Kevin Thomson (2 months ago)
Restenneth Priory is well worth a visit. Fantastic example of hidden history. 100s of years of history, secluded from the nearby roads and town. Linked to the Christian mission to pictish Kings.
E C McKenna (3 months ago)
Lovely walk on a gray day
steve w (4 months ago)
An interesting place, tucked out of the way with a footpath leading to it that appears to pass between someone's house and their garden.
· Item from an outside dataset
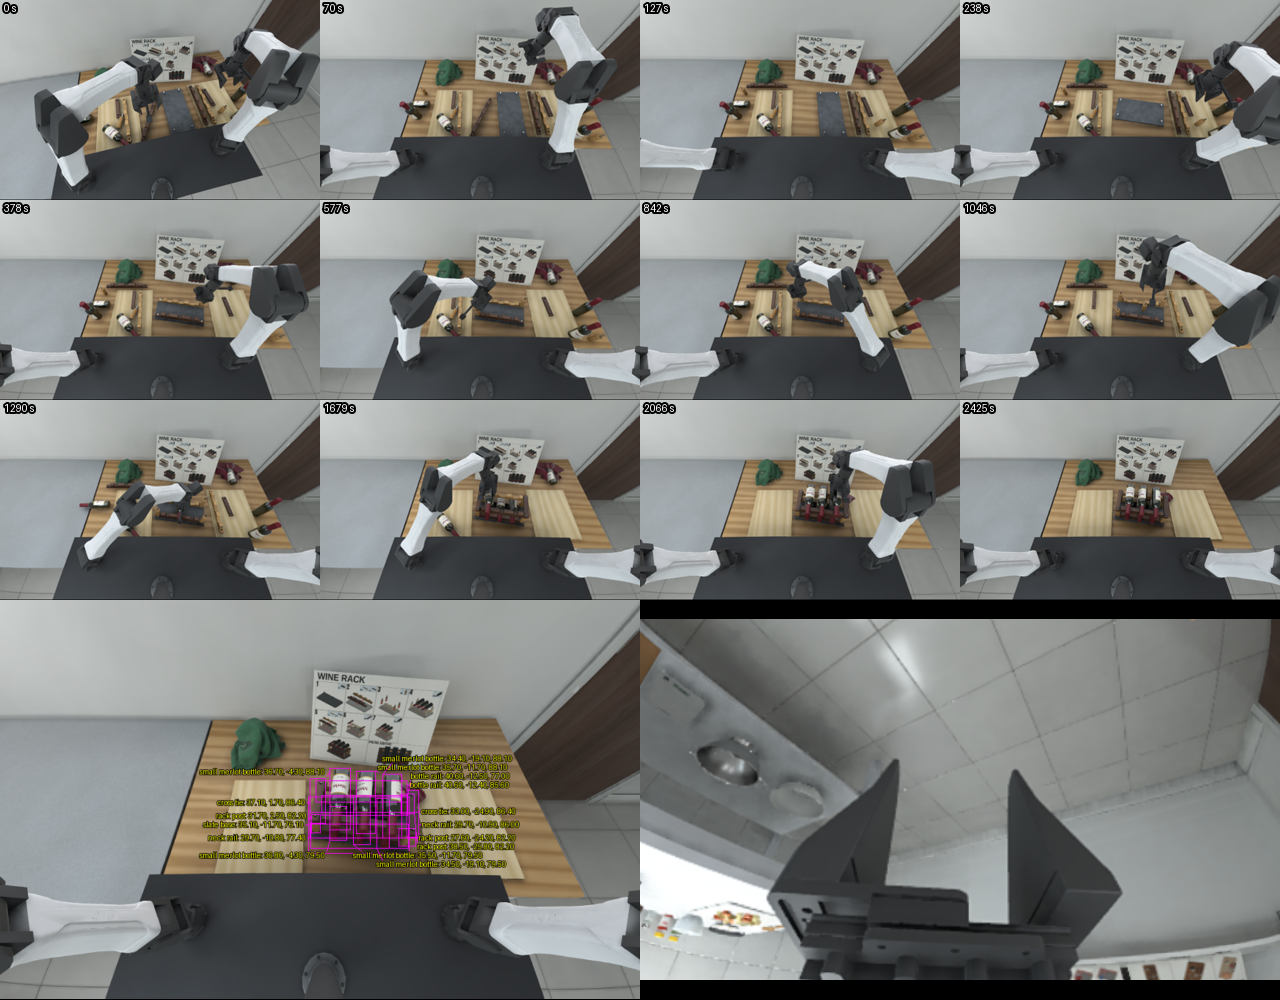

Frank Davenport (4 months ago)
A lovely find tucked away in the countryside on the outskirts of Forfar. The grounds surrounding the priory are well maintained. Still a fair bit of the original building left and definitely worth a visit if you are interested in historical religious buildings and wonderful architecture.
mcdermc (5 months ago)
The earliest masonry at Restenneth Priory dates to circa 1100s although the pre-1100 base of the tower is likely to be amongst the oldest stone buildings in Scotland as it may well stand on the site of an ancient Pictish church built around 710 AD. The priory in Forfar grew in size and importance and at one time it is recorded that the *annals of Iona were transferred there in the 1100s. *It is believed to be true that Iona served as a sort of Pictish ‘centre of chronicling’ where written notices of events were sent for chronicle text [i.e. historical record] to be produced. King Robert Bruce became a generous patron and he chose Restenneth as the burial place for his infant son, Prince John, who died around 1327. Much of the church we see today dates from the 1200s with the most striking feature of the monastic ruins at Restenneth being its 45ft tower. As Forfarian born & bred, we have great memories of Restenneth Priory as it was one of Grandad's very popular pre-Sunday-dinner walk routes. Door-to-door only a mile-and-a-half away up the Montrose Road, but long enough to soak-up love & learning that lasted a lifetime.